Now consider the usual proof of Turing's theorem. Assume there is a
Turing machine H that computes the halting problem for any Turing
machine. Then we can use H to construct a double input matrix M that
for any pair (m, n), where m is a code (a Gödel number) of a Turing
machine and n is a natural, displays 1 if m terminates on n and 0
otherwise.

Now H must be in M coded (say) by h. We give h to H (h acting as a
code for (h, h)) in order to fill in the corresponding square in M. To
decide the halting problem for this specific input, H has to compute
what H does when fed h, that is, it has to compute whether its current
computation terminates; the ensuing circularity prevents H from giving
an output and forces us to leave the corresponding square in M blank.

So, under the assumption that H exists, we've produced a computation
(h, h) whose behavior is not represented in M, which contradicts the
assumption.

Since M can be regarded as a set, (h, h) is an object that should be a
member of M (if H existed) but is not such; thus the procedure fits
with the general diagonal procedure described above.

Regards

On 8 Aug, 16:30, LauLuna <laureanol...@yahoo.es> wrote:
> On Aug 8, 11:09*am, RichD <r_delaney2...@yahoo.com> wrote:
>
> > I heard someone say recently, "The proof of the Turing
> > machine halting problem is an example of diagonalization."
>
> > I don't see that. *As I recall, it's proof by contradiction;
> > assume a program which accomplishes the goal, feed
> > the code of this program to itself, etc., ad absurdum. *QED
>
> > Whereas diagonalization consists of constructing a list,
> > then constructing a new object not in the list, etc.
>
> > Can anyone reconcile this?
>
> > --
> > Rich
>
> Diagonalization is a very general tecnique aiming at showing thet a
> certain set S does not exist: e.g. a countable set of all reals
> (Cantor), a bijection between A and P(A) (Cantor), a recursively
> enumerable set of all arithmetical truths (Gödel), an arithmetically
> definable set of all arithmetical truths (Tarski), etc.
>
> The tecnique can be seen as a reductio of the assumption that S exists
> and it typically proceeds by constructing a diagonal object D that
> should be in S if S existed but that, by construction, cannot be in
> S.


And this is where there are most of the objections.
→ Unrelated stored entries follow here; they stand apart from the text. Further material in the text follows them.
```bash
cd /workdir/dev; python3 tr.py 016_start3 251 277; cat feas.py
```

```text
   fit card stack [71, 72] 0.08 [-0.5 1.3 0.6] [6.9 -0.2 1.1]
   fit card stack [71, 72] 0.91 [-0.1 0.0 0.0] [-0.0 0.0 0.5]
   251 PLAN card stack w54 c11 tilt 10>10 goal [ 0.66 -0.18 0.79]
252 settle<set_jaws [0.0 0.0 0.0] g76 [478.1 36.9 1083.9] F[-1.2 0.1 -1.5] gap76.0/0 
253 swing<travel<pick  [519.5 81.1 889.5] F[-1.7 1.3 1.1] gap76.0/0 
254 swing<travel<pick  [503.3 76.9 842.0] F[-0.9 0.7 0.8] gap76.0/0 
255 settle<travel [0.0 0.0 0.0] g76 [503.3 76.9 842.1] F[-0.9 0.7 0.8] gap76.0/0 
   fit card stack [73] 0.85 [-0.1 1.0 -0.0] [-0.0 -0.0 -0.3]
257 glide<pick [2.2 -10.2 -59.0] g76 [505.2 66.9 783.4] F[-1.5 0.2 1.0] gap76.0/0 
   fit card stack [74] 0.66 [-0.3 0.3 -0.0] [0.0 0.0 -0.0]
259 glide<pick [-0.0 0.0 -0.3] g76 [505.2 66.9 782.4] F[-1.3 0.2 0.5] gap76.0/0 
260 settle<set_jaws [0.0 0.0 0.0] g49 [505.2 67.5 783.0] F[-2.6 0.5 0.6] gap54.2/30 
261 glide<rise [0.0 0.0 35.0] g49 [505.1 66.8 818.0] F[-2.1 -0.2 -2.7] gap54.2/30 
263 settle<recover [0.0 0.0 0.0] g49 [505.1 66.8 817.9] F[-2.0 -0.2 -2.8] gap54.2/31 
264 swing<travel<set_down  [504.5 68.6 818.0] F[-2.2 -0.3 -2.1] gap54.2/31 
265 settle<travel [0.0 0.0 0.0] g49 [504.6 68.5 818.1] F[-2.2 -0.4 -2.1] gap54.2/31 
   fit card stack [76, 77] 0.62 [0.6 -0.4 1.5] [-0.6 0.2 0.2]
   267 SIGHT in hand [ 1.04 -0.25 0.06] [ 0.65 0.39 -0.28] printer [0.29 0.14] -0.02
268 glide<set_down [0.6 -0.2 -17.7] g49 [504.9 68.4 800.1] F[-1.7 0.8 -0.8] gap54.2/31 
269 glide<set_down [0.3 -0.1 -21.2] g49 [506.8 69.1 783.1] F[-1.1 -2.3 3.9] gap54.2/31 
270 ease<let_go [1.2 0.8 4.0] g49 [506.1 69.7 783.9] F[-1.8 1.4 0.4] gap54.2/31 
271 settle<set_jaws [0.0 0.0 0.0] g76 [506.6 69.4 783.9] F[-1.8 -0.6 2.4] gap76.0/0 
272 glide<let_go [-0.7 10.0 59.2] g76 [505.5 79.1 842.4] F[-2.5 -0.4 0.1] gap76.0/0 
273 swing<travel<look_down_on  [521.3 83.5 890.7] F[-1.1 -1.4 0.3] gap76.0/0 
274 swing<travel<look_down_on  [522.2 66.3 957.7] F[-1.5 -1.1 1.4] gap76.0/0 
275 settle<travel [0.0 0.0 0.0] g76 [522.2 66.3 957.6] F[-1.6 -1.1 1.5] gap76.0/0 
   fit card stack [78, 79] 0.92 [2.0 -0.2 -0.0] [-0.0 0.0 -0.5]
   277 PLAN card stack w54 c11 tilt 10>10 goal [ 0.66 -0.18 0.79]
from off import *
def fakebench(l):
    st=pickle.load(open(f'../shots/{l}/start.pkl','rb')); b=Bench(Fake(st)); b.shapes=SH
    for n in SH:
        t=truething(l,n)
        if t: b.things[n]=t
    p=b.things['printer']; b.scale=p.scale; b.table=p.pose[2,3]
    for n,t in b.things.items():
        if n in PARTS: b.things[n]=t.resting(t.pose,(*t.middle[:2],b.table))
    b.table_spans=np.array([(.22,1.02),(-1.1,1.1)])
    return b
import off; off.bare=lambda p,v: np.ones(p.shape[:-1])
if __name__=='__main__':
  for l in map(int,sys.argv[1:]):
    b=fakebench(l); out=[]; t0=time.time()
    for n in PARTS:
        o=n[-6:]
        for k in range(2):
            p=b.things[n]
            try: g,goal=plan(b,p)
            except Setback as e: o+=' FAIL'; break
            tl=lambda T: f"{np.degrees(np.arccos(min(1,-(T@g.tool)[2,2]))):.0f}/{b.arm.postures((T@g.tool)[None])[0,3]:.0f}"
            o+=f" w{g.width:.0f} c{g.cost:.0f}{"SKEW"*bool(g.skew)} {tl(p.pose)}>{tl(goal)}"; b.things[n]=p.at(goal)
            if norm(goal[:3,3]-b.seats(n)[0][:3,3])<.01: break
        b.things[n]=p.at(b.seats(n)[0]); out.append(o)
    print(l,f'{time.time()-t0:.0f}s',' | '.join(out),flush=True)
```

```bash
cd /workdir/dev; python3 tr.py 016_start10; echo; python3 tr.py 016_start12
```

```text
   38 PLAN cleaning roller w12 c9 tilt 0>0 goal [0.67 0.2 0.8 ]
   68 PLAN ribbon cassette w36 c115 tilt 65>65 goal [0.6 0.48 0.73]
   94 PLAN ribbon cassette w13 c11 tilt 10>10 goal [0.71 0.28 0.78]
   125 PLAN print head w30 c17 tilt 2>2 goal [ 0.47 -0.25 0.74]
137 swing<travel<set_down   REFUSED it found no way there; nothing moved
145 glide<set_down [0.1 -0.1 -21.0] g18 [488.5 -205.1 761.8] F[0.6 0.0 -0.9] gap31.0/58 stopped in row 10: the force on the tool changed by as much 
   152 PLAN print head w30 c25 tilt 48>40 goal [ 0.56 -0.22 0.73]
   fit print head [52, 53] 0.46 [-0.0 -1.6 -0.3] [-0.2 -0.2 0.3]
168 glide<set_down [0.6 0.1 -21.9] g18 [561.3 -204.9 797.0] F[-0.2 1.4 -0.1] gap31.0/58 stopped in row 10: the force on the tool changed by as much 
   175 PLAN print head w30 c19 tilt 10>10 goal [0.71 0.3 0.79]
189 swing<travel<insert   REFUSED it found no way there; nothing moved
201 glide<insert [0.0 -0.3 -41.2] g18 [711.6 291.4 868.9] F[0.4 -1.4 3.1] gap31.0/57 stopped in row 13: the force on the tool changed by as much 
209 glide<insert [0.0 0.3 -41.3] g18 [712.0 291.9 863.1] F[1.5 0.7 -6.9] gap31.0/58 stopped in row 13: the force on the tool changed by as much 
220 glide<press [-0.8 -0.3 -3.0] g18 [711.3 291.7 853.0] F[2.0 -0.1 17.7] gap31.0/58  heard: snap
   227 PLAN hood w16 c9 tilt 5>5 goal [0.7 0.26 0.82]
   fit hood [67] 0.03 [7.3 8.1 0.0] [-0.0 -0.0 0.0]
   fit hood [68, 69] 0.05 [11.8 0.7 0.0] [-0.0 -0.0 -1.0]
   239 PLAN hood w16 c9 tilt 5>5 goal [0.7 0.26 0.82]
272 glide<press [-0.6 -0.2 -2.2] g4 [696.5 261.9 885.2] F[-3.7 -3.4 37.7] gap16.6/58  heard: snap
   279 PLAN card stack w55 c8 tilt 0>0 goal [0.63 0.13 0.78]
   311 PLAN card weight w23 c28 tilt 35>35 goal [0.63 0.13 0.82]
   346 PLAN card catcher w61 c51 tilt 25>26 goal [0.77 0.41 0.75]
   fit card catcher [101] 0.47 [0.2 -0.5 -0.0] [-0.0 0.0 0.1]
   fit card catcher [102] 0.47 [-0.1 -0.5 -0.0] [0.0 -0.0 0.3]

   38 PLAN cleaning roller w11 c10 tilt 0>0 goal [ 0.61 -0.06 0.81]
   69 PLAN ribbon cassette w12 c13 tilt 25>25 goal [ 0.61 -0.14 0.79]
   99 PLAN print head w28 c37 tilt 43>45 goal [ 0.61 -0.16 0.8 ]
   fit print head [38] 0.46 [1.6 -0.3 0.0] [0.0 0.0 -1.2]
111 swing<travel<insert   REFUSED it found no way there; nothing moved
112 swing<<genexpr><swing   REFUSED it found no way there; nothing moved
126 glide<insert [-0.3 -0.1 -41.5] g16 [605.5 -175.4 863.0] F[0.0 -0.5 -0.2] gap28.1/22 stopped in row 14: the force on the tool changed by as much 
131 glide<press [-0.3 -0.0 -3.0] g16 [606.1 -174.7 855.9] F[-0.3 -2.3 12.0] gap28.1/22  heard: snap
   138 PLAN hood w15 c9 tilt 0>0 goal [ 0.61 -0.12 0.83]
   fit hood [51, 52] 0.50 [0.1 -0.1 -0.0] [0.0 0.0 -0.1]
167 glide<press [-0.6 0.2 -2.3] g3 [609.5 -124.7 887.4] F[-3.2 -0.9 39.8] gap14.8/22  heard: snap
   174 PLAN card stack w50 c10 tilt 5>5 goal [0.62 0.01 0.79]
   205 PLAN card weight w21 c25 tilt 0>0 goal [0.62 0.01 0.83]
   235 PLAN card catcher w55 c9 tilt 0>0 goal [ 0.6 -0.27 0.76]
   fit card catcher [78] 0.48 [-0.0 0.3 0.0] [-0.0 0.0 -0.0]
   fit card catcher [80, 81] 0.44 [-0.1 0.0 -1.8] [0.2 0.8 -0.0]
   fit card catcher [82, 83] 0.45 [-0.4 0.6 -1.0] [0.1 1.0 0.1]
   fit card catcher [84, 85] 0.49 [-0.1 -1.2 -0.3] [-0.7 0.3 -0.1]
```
Below again a simple argument to show that from the very same
construction we could induce the exact opposite result:

1: The diagonal differs from the 1st entry in the 1st place;
2: The diagonal differs from the 2nd entry in the 2nd place;
...
n: The diagonal differs from the n-th entry in the n-th place;

It seems straightforward to induce that, at the limit, the difference
between the diagonal and the limit entry tends to zero.

-LV


> This is sometimes put as the indefinite extensibility of any set T
> 'purporting' to be S; then it's shown that there is a (diagonal)
> function f that for any T gives an object d such that d is in T if T=S
> and it's shown that d is actually not in T. You may or may not require
> that f be computable.
>
> Now consider the usual proof of Turing's theorem. Assume there is a
> Turing machine H that computes the halting problem for any Turing
> machine. Then we can use H to construct a double input matrix M that
> for any pair (m, n), where m is a code (a Gödel number) of a Turing
> machine and n is a natural, displays 1 if m terminates on n and 0
> otherwise.
>
> Now H must be in M coded (say) by h. We give h to H (h acting as a
> code for (h, h)) in order to fill in the corresponding square in M. To
> decide the halting problem for this specific input, H has to compute
> what H does when fed h, that is, it has to compute whether its current
> computation terminates; the ensuing circularity prevents H from giving
> an output and forces us to leave the corresponding square in M blank.
>
> So, under the assumption that H exists, we've produced a computation
> (h, h) whose behavior is not represented in M, which contradicts the
> assumption.
>
> Since M can be regarded as a set, (h, h) is an object that should be a
> member of M (if H existed) but is not such; thus the procedure fits
> with the general diagonal procedure described above.
>
> Regards

On Aug 8, 9:39*am, ju...@diegidio.name wrote:

> Below again a simple argument to show that from the very same
> construction we could induce the exact opposite result:
>
> 1: The diagonal differs from the 1st entry in the 1st place;
> 2: The diagonal differs from the 2nd entry in the 2nd place;
> ...
> n: The diagonal differs from the n-th entry in the n-th place;
>
> It seems straightforward to induce that, at the limit, the difference
> between the diagonal and the limit entry tends to zero.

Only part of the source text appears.